The gender ideology which caused you to take down my article is itself quasi-religious, having many aspects of religions and cults, including dogma, blasphemy, belief in what is palpably untrue (“a woman is whoever she says she is”), apostasy, and a tendency to ignore science when it contradicts a preferred ideology.

Bingo.

Anything valid that contradicts the left's various narratives — particularly including indisputable facts — must not be published or reported by the media. Censorship is king because the left fears the truth perhaps more than anything else on the planet.

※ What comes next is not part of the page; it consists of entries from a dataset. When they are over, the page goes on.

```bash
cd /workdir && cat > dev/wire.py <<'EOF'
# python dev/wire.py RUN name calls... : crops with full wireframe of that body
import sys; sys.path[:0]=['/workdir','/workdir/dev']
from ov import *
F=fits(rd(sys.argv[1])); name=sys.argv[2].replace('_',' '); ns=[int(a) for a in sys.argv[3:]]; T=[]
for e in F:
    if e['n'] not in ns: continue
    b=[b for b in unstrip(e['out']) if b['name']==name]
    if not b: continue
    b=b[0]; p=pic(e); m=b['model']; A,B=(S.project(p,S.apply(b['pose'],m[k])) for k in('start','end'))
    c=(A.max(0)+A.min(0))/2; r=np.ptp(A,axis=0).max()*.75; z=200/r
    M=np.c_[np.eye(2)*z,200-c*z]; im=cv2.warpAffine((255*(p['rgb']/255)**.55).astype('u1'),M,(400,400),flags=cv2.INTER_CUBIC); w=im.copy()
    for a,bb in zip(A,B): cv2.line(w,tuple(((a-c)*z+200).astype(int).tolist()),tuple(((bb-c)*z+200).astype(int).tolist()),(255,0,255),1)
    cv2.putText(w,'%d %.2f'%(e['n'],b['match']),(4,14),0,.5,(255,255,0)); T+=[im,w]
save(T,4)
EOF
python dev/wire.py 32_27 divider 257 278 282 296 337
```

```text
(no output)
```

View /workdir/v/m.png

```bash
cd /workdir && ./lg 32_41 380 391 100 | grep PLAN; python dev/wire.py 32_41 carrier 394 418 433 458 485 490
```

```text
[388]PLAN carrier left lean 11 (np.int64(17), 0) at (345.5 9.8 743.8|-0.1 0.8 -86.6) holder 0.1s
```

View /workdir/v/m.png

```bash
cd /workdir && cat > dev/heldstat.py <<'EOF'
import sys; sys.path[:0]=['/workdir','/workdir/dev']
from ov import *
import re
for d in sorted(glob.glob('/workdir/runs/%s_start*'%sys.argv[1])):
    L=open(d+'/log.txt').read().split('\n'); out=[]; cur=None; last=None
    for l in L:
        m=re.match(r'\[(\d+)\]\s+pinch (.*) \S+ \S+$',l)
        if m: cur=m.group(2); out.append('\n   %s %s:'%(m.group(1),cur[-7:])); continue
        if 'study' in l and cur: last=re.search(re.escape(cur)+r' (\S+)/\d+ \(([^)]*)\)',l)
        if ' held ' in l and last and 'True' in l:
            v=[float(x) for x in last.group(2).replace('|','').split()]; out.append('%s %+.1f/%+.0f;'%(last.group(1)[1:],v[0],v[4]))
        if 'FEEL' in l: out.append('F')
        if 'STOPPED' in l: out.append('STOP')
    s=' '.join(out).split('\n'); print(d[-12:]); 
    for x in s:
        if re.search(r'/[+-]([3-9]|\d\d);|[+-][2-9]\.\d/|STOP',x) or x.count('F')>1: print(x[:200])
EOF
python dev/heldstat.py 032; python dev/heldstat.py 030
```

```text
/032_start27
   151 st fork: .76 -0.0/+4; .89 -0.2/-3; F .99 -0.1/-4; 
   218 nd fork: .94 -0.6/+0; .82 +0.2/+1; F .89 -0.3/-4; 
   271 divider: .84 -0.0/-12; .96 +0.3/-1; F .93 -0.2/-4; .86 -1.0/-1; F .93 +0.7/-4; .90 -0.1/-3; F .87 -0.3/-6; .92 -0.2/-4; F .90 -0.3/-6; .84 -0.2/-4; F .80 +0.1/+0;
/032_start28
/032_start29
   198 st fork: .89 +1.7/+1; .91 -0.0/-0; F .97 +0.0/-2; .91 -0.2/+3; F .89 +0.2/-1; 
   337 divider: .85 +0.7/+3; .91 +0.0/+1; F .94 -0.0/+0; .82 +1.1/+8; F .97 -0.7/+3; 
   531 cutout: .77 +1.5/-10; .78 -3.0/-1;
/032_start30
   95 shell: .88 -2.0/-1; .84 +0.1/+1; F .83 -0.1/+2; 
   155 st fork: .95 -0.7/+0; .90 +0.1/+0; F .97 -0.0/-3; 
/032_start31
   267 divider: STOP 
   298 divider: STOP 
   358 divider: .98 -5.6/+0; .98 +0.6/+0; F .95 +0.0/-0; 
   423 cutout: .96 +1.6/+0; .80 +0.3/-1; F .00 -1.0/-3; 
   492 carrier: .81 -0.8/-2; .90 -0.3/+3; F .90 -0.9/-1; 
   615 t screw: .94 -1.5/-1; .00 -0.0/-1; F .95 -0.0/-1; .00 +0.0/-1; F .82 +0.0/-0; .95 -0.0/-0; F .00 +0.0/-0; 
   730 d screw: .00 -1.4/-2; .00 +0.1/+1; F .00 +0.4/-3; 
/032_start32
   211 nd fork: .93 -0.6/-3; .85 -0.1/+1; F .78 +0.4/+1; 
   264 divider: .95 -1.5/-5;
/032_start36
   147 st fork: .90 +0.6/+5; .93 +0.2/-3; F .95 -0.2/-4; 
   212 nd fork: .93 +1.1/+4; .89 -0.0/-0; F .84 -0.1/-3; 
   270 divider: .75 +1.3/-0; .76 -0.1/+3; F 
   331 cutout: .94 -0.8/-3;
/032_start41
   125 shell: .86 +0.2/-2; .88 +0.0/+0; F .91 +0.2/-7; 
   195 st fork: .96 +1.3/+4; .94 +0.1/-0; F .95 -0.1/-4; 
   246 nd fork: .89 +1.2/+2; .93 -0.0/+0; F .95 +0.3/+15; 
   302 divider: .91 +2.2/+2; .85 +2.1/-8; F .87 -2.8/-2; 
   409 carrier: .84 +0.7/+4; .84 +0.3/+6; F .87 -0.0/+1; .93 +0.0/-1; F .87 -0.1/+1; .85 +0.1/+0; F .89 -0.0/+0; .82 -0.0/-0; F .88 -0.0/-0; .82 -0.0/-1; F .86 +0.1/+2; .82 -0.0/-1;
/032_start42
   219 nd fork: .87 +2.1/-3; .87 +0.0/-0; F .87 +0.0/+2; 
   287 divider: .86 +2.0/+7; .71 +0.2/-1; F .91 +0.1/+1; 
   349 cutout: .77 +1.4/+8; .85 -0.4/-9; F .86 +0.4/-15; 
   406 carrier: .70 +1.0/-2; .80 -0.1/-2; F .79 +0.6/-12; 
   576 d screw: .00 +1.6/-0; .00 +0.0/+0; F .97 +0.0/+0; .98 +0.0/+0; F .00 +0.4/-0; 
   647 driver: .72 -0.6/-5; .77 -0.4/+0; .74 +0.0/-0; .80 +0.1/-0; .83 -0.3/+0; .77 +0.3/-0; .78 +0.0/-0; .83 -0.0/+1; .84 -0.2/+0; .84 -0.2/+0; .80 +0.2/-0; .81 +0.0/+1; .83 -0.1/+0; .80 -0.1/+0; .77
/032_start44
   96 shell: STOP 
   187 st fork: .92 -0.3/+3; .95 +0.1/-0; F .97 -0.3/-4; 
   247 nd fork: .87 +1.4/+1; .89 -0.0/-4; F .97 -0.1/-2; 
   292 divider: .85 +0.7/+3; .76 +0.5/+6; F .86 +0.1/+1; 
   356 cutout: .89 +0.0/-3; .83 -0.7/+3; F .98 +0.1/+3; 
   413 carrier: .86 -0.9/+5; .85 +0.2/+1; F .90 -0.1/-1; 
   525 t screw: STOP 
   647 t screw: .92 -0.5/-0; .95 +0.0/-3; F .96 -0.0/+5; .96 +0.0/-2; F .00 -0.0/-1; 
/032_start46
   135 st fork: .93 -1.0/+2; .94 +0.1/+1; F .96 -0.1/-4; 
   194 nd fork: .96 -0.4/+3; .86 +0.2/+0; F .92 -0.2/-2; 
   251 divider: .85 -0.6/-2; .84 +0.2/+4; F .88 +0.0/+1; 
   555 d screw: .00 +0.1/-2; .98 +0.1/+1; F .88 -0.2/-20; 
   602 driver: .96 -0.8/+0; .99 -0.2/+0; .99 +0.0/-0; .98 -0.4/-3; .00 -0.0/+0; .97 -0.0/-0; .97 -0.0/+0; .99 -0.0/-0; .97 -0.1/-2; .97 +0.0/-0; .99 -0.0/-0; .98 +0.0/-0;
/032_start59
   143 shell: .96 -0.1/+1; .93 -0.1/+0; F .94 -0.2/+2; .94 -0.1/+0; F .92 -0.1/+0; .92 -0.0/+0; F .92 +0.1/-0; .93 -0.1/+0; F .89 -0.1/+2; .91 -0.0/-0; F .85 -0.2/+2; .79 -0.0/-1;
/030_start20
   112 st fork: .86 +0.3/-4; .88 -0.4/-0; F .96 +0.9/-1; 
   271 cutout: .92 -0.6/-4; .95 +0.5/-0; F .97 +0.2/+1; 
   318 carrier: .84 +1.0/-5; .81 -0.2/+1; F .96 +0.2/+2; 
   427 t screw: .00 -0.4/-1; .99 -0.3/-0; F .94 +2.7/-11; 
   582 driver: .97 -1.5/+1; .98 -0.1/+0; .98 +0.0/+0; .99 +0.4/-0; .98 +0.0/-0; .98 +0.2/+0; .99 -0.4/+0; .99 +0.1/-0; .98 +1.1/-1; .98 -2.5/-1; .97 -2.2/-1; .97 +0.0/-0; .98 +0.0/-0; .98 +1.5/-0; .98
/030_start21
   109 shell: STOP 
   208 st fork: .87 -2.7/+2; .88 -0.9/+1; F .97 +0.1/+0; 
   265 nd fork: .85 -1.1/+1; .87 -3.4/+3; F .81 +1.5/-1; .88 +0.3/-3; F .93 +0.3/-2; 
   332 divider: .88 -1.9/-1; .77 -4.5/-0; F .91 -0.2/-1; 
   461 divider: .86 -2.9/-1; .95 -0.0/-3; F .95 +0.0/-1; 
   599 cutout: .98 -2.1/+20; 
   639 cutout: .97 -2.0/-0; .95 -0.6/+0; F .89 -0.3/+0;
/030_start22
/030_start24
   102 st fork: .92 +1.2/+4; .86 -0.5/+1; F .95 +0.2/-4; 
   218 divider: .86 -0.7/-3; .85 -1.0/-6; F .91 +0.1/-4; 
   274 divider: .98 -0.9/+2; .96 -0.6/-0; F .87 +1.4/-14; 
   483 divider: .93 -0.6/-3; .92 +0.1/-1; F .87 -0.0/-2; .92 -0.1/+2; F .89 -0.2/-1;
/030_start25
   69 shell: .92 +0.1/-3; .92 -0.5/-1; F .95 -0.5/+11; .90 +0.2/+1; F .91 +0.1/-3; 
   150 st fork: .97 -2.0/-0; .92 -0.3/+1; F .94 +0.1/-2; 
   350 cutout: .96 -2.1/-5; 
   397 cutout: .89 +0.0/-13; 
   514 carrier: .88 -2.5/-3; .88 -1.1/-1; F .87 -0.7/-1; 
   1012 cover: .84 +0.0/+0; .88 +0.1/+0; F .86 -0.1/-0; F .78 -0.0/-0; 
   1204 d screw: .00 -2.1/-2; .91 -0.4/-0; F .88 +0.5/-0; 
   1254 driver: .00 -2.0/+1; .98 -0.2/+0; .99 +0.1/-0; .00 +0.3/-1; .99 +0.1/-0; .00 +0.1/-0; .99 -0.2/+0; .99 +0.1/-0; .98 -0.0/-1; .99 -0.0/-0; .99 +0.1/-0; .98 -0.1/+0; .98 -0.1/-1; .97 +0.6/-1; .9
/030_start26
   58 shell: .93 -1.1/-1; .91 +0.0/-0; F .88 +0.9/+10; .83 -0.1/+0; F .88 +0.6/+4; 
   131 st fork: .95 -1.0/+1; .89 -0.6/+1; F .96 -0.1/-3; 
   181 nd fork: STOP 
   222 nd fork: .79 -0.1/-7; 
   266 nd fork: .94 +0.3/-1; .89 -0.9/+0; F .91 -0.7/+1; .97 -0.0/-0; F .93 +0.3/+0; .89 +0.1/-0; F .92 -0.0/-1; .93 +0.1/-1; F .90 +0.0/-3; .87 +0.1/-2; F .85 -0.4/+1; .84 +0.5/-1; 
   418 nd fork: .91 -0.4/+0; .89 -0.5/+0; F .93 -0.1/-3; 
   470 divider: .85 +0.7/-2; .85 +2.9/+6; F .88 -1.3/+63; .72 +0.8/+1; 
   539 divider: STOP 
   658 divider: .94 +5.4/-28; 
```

Simply, the transgender debate, which couldn't be more polarized, is nuts — on the left, that is. While "Harry Potter" author and women's activist J.K. Rowling recently declared "there's no such thing as trans kids," ABC's "The View" co-host Joy Behar absurdly and obscenely compared opposition to "gender-affirming care" — including mastectomies and castrations — to "Nazism." 


READ MORE:

J.K. Rowling Goes Bottom Line, Declares 'There's No Such Thing As Trans Kids.' Fireworks Promptly Begin.

MSNBC's Joy Reid Compares Opposition to 'Gender-Affirming Care' for 'Trans' Kids to Nazism


Clearly, the gap between science and the left's sick narrative couldn't be wider.

'The Intolerance of Opposing Views'

Turley nicely put the left's mantra into proper perspective.

The intolerance for opposing views is so great that the FFRF is willing to engage in atheist orthodoxy, which not long ago would have been viewed as a contradiction in terms. It is a disgraceful position for a group that once defended those banned or canceled for their views. 

It is a moment that reminds one of what Robert Oppenheimer said about physicists, but it is particularly poignant for these atheists who have joined a mob to silence: they “have known sin; and this is a knowledge which they cannot lose.”

True. Yet, sin matters not to the far left. That is except for the "sin" of reality.